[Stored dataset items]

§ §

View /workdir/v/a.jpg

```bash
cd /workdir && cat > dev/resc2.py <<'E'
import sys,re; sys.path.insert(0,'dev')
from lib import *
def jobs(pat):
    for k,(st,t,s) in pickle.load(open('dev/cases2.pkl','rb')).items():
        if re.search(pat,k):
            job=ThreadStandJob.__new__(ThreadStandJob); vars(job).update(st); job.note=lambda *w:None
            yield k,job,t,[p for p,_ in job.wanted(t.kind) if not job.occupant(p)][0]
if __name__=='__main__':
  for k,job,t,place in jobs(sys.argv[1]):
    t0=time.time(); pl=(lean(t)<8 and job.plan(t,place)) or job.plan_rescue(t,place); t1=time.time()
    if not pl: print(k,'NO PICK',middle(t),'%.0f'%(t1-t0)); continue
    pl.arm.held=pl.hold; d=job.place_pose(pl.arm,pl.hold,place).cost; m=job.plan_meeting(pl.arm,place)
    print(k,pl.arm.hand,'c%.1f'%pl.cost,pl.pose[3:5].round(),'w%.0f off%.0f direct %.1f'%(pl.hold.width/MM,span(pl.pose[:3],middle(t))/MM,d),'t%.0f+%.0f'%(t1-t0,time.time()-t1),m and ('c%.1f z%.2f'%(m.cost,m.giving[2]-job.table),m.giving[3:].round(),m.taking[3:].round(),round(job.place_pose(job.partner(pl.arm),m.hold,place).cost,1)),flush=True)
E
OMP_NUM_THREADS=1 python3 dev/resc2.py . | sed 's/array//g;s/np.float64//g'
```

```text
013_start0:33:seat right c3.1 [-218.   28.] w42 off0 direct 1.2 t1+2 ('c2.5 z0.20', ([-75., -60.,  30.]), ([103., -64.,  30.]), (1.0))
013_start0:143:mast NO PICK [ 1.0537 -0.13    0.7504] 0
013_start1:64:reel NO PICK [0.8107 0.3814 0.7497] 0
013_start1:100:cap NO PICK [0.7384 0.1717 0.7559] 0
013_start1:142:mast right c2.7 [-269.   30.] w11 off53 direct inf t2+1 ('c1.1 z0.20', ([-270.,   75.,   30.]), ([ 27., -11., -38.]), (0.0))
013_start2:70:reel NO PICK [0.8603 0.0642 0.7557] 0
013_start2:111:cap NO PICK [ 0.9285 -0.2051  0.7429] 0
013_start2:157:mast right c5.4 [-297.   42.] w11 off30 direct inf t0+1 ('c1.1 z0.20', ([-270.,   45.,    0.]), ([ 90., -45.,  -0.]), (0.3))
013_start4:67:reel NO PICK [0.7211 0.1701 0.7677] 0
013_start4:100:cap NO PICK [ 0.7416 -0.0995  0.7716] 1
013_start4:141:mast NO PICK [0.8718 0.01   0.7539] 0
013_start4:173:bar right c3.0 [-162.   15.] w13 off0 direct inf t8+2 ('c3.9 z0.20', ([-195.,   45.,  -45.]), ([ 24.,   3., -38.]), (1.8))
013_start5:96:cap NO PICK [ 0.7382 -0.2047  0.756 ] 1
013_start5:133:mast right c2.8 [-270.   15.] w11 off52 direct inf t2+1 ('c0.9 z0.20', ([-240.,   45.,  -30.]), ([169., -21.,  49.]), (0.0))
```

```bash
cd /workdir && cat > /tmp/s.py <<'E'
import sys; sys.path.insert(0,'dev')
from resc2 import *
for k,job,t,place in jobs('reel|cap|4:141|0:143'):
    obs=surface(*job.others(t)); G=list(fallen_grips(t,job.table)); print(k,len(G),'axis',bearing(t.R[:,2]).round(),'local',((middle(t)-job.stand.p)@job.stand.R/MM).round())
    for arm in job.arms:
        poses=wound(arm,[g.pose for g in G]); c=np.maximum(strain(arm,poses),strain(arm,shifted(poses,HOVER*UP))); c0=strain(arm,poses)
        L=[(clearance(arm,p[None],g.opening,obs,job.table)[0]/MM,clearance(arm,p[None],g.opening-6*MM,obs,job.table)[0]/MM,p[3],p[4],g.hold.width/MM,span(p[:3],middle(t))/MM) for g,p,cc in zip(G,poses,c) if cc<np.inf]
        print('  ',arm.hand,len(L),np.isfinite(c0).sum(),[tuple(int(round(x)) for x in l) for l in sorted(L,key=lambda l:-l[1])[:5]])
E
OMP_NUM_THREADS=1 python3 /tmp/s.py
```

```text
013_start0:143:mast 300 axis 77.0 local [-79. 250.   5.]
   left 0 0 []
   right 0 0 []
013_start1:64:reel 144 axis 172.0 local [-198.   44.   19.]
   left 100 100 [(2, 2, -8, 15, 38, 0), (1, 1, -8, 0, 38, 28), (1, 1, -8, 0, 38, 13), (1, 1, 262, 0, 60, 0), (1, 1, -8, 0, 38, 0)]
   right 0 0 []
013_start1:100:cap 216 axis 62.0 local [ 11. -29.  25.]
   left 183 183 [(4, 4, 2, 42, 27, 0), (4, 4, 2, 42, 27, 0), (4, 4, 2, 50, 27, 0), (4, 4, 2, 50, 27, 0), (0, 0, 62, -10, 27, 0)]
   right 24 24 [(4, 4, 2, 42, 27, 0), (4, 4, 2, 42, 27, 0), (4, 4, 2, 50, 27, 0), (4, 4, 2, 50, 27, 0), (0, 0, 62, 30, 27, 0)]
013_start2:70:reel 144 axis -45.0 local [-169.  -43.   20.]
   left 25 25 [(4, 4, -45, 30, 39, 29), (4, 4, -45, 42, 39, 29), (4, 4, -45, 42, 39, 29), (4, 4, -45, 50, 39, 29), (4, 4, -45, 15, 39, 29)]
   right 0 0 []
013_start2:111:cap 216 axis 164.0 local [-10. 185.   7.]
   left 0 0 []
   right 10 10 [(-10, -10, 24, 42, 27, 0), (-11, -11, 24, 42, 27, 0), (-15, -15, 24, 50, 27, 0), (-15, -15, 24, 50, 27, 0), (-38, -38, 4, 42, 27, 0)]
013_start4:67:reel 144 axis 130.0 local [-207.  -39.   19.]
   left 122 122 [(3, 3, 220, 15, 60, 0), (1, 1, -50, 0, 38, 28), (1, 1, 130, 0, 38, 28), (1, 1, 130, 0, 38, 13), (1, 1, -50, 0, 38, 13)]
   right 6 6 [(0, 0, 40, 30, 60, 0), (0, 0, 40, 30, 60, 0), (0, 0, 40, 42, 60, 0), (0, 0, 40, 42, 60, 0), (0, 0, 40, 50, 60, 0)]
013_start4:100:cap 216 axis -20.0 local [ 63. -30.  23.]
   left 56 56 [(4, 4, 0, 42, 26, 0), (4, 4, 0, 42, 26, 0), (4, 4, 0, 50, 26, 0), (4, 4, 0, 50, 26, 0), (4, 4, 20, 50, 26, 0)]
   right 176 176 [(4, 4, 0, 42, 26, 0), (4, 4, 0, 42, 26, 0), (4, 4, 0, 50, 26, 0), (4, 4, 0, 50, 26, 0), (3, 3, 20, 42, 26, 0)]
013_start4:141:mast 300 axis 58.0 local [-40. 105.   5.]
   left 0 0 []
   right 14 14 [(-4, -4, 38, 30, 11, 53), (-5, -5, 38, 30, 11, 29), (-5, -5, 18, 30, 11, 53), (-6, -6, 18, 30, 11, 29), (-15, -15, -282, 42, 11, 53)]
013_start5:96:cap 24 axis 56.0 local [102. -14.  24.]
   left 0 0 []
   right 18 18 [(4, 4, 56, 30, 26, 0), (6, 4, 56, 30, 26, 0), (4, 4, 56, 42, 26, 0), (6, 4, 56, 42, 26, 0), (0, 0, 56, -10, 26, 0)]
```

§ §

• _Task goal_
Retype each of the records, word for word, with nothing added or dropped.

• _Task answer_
View /workdir/v/a.jpg

```bash
cd /workdir && cat > dev/resc2.py <<'E'
import sys,re; sys.path.insert(0,'dev')
from lib import *
def jobs(pat):
    for k,(st,t,s) in pickle.load(open('dev/cases2.pkl','rb')).items():
        if re.search(pat,k):
            job=ThreadStandJob.__new__(ThreadStandJob); vars(job).update(st); job.note=lambda *w:None
            yield k,job,t,[p for p,_ in job.wanted(t.kind) if not job.occupant(p)][0]
if __name__=='__main__':
  for k,job,t,place in jobs(sys.argv[1]):
    t0=time.time(); pl=(lean(t)<8 and job.plan(t,place)) or job.plan_rescue(t,place); t1=time.time()
    if not pl: print(k,'NO PICK',middle(t),'%.0f'%(t1-t0)); continue
    pl.arm.held=pl.hold; d=job.place_pose(pl.arm,pl.hold,place).cost; m=job.plan_meeting(pl.arm,place)
    print(k,pl.arm.hand,'c%.1f'%pl.cost,pl.pose[3:5].round(),'w%.0f off%.0f direct %.1f'%(pl.hold.width/MM,span(pl.pose[:3],middle(t))/MM,d),'t%.0f+%.0f'%(t1-t0,time.time()-t1),m and ('c%.1f z%.2f'%(m.cost,m.giving[2]-job.table),m.giving[3:].round(),m.taking[3:].round(),round(job.place_pose(job.partner(pl.arm),m.hold,place).cost,1)),flush=True)
E
OMP_NUM_THREADS=1 python3 dev/resc2.py . | sed 's/array//g;s/np.float64//g'
```

```text
013_start0:33:seat right c3.1 [-218.   28.] w42 off0 direct 1.2 t1+2 ('c2.5 z0.20', ([-75., -60.,  30.]), ([103., -64.,  30.]), (1.0))
013_start0:143:mast NO PICK [ 1.0537 -0.13    0.7504] 0
013_start1:64:reel NO PICK [0.8107 0.3814 0.7497] 0
013_start1:100:cap NO PICK [0.7384 0.1717 0.7559] 0
013_start1:142:mast right c2.7 [-269.   30.] w11 off53 direct inf t2+1 ('c1.1 z0.20', ([-270.,   75.,   30.]), ([ 27., -11., -38.]), (0.0))
013_start2:70:reel NO PICK [0.8603 0.0642 0.7557] 0
013_start2:111:cap NO PICK [ 0.9285 -0.2051  0.7429] 0
013_start2:157:mast right c5.4 [-297.   42.] w11 off30 direct inf t0+1 ('c1.1 z0.20', ([-270.,   45.,    0.]), ([ 90., -45.,  -0.]), (0.3))
013_start4:67:reel NO PICK [0.7211 0.1701 0.7677] 0
013_start4:100:cap NO PICK [ 0.7416 -0.0995  0.7716] 1
013_start4:141:mast NO PICK [0.8718 0.01   0.7539] 0
013_start4:173:bar right c3.0 [-162.   15.] w13 off0 direct inf t8+2 ('c3.9 z0.20', ([-195.,   45.,  -45.]), ([ 24.,   3., -38.]), (1.8))
013_start5:96:cap NO PICK [ 0.7382 -0.2047  0.756 ] 1
013_start5:133:mast right c2.8 [-270.   15.] w11 off52 direct inf t2+1 ('c0.9 z0.20', ([-240.,   45.,  -30.]), ([169., -21.,  49.]), (0.0))
```

```bash
cd /workdir && cat > /tmp/s.py <<'E'
import sys; sys.path.insert(0,'dev')
from resc2 import *
for k,job,t,place in jobs('reel|cap|4:141|0:143'):
    obs=surface(*job.others(t)); G=list(fallen_grips(t,job.table)); print(k,len(G),'axis',bearing(t.R[:,2]).round(),'local',((middle(t)-job.stand.p)@job.stand.R/MM).round())
    for arm in job.arms:
        poses=wound(arm,[g.pose for g in G]); c=np.maximum(strain(arm,poses),strain(arm,shifted(poses,HOVER*UP))); c0=strain(arm,poses)
        L=[(clearance(arm,p[None],g.opening,obs,job.table)[0]/MM,clearance(arm,p[None],g.opening-6*MM,obs,job.table)[0]/MM,p[3],p[4],g.hold.width/MM,span(p[:3],middle(t))/MM) for g,p,cc in zip(G,poses,c) if cc<np.inf]
        print('  ',arm.hand,len(L),np.isfinite(c0).sum(),[tuple(int(round(x)) for x in l) for l in sorted(L,key=lambda l:-l[1])[:5]])
E
OMP_NUM_THREADS=1 python3 /tmp/s.py
```

```text
013_start0:143:mast 300 axis 77.0 local [-79. 250.   5.]
   left 0 0 []
   right 0 0 []
013_start1:64:reel 144 axis 172.0 local [-198.   44.   19.]
   left 100 100 [(2, 2, -8, 15, 38, 0), (1, 1, -8, 0, 38, 28), (1, 1, -8, 0, 38, 13), (1, 1, 262, 0, 60, 0), (1, 1, -8, 0, 38, 0)]
   right 0 0 []
013_start1:100:cap 216 axis 62.0 local [ 11. -29.  25.]
   left 183 183 [(4, 4, 2, 42, 27, 0), (4, 4, 2, 42, 27, 0), (4, 4, 2, 50, 27, 0), (4, 4, 2, 50, 27, 0), (0, 0, 62, -10, 27, 0)]
   right 24 24 [(4, 4, 2, 42, 27, 0), (4, 4, 2, 42, 27, 0), (4, 4, 2, 50, 27, 0), (4, 4, 2, 50, 27, 0), (0, 0, 62, 30, 27, 0)]
013_start2:70:reel 144 axis -45.0 local [-169.  -43.   20.]
   left 25 25 [(4, 4, -45, 30, 39, 29), (4, 4, -45, 42, 39, 29), (4, 4, -45, 42, 39, 29), (4, 4, -45, 50, 39, 29), (4, 4, -45, 15, 39, 29)]
   right 0 0 []
013_start2:111:cap 216 axis 164.0 local [-10. 185.   7.]
   left 0 0 []
   right 10 10 [(-10, -10, 24, 42, 27, 0), (-11, -11, 24, 42, 27, 0), (-15, -15, 24, 50, 27, 0), (-15, -15, 24, 50, 27, 0), (-38, -38, 4, 42, 27, 0)]
013_start4:67:reel 144 axis 130.0 local [-207.  -39.   19.]
   left 122 122 [(3, 3, 220, 15, 60, 0), (1, 1, -50, 0, 38, 28), (1, 1, 130, 0, 38, 28), (1, 1, 130, 0, 38, 13), (1, 1, -50, 0, 38, 13)]
   right 6 6 [(0, 0, 40, 30, 60, 0), (0, 0, 40, 30, 60, 0), (0, 0, 40, 42, 60, 0), (0, 0, 40, 42, 60, 0), (0, 0, 40, 50, 60, 0)]
013_start4:100:cap 216 axis -20.0 local [ 63. -30.  23.]
   left 56 56 [(4, 4, 0, 42, 26, 0), (4, 4, 0, 42, 26, 0), (4, 4, 0, 50, 26, 0), (4, 4, 0, 50, 26, 0), (4, 4, 20, 50, 26, 0)]
   right 176 176 [(4, 4, 0, 42, 26, 0), (4, 4, 0, 42, 26, 0), (4, 4, 0, 50, 26, 0), (4, 4, 0, 50, 26, 0), (3, 3, 20, 42, 26, 0)]
013_start4:141:mast 300 axis 58.0 local [-40. 105.   5.]
   left 0 0 []
   right 14 14 [(-4, -4, 38, 30, 11, 53), (-5, -5, 38, 30, 11, 29), (-5, -5, 18, 30, 11, 53), (-6, -6, 18, 30, 11, 29), (-15, -15, -282, 42, 11, 53)]
013_start5:96:cap 24 axis 56.0 local [102. -14.  24.]
   left 0 0 []
   right 18 18 [(4, 4, 56, 30, 26, 0), (6, 4, 56, 30, 26, 0), (4, 4, 56, 42, 26, 0), (6, 4, 56, 42, 26, 0), (0, 0, 56, -10, 26, 0)]
```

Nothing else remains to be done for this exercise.